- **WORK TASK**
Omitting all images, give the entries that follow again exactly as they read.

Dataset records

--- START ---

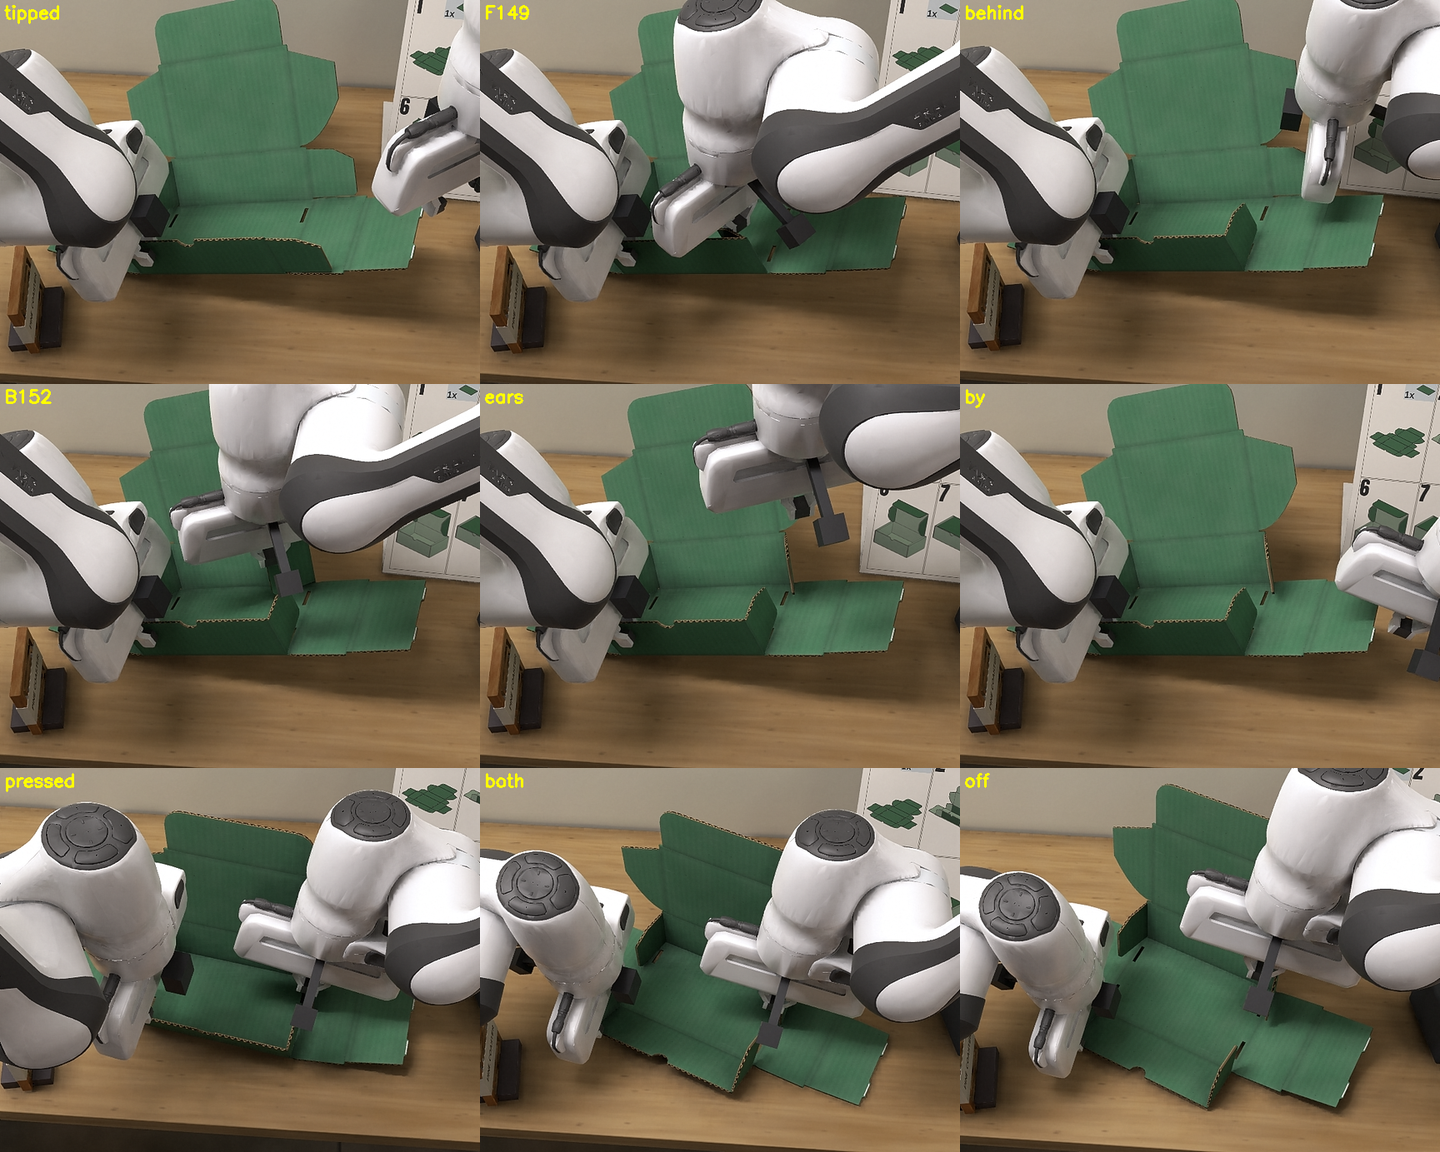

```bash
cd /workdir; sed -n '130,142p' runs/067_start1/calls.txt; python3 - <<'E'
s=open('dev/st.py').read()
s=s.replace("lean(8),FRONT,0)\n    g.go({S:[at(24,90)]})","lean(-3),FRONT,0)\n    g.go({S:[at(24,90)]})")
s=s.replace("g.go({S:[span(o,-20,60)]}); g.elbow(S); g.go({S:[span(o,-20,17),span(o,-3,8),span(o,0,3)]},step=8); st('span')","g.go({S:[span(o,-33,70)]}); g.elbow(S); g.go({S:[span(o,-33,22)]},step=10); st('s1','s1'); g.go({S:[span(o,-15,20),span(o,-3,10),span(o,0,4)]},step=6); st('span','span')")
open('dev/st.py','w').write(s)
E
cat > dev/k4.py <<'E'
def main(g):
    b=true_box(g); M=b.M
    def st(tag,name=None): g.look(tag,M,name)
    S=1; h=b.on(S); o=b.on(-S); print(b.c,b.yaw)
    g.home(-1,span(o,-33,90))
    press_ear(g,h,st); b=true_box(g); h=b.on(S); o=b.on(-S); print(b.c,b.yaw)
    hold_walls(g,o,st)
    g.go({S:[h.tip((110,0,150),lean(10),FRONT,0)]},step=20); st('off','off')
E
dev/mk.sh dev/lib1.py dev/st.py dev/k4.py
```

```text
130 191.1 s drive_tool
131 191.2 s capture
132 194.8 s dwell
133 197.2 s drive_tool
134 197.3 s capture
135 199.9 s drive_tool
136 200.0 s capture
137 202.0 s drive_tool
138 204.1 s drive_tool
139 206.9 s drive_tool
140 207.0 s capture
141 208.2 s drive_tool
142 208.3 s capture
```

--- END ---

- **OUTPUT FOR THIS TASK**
```bash
cd /workdir; sed -n '130,142p' runs/067_start1/calls.txt; python3 - <<'E'
s=open('dev/st.py').read()
s=s.replace("lean(8),FRONT,0)\n    g.go({S:[at(24,90)]})","lean(-3),FRONT,0)\n    g.go({S:[at(24,90)]})")
s=s.replace("g.go({S:[span(o,-20,60)]}); g.elbow(S); g.go({S:[span(o,-20,17),span(o,-3,8),span(o,0,3)]},step=8); st('span')","g.go({S:[span(o,-33,70)]}); g.elbow(S); g.go({S:[span(o,-33,22)]},step=10); st('s1','s1'); g.go({S:[span(o,-15,20),span(o,-3,10),span(o,0,4)]},step=6); st('span','span')")
open('dev/st.py','w').write(s)
E
cat > dev/k4.py <<'E'
def main(g):
    b=true_box(g); M=b.M
    def st(tag,name=None): g.look(tag,M,name)
    S=1; h=b.on(S); o=b.on(-S); print(b.c,b.yaw)
    g.home(-1,span(o,-33,90))
    press_ear(g,h,st); b=true_box(g); h=b.on(S); o=b.on(-S); print(b.c,b.yaw)
    hold_walls(g,o,st)
    g.go({S:[h.tip((110,0,150),lean(10),FRONT,0)]},step=20); st('off','off')
E
dev/mk.sh dev/lib1.py dev/st.py dev/k4.py
```

```text
130 191.1 s drive_tool
131 191.2 s capture
132 194.8 s dwell
133 197.2 s drive_tool
134 197.3 s capture
135 199.9 s drive_tool
136 200.0 s capture
137 202.0 s drive_tool
138 204.1 s drive_tool
139 206.9 s drive_tool
140 207.0 s capture
141 208.2 s drive_tool
142 208.3 s capture
```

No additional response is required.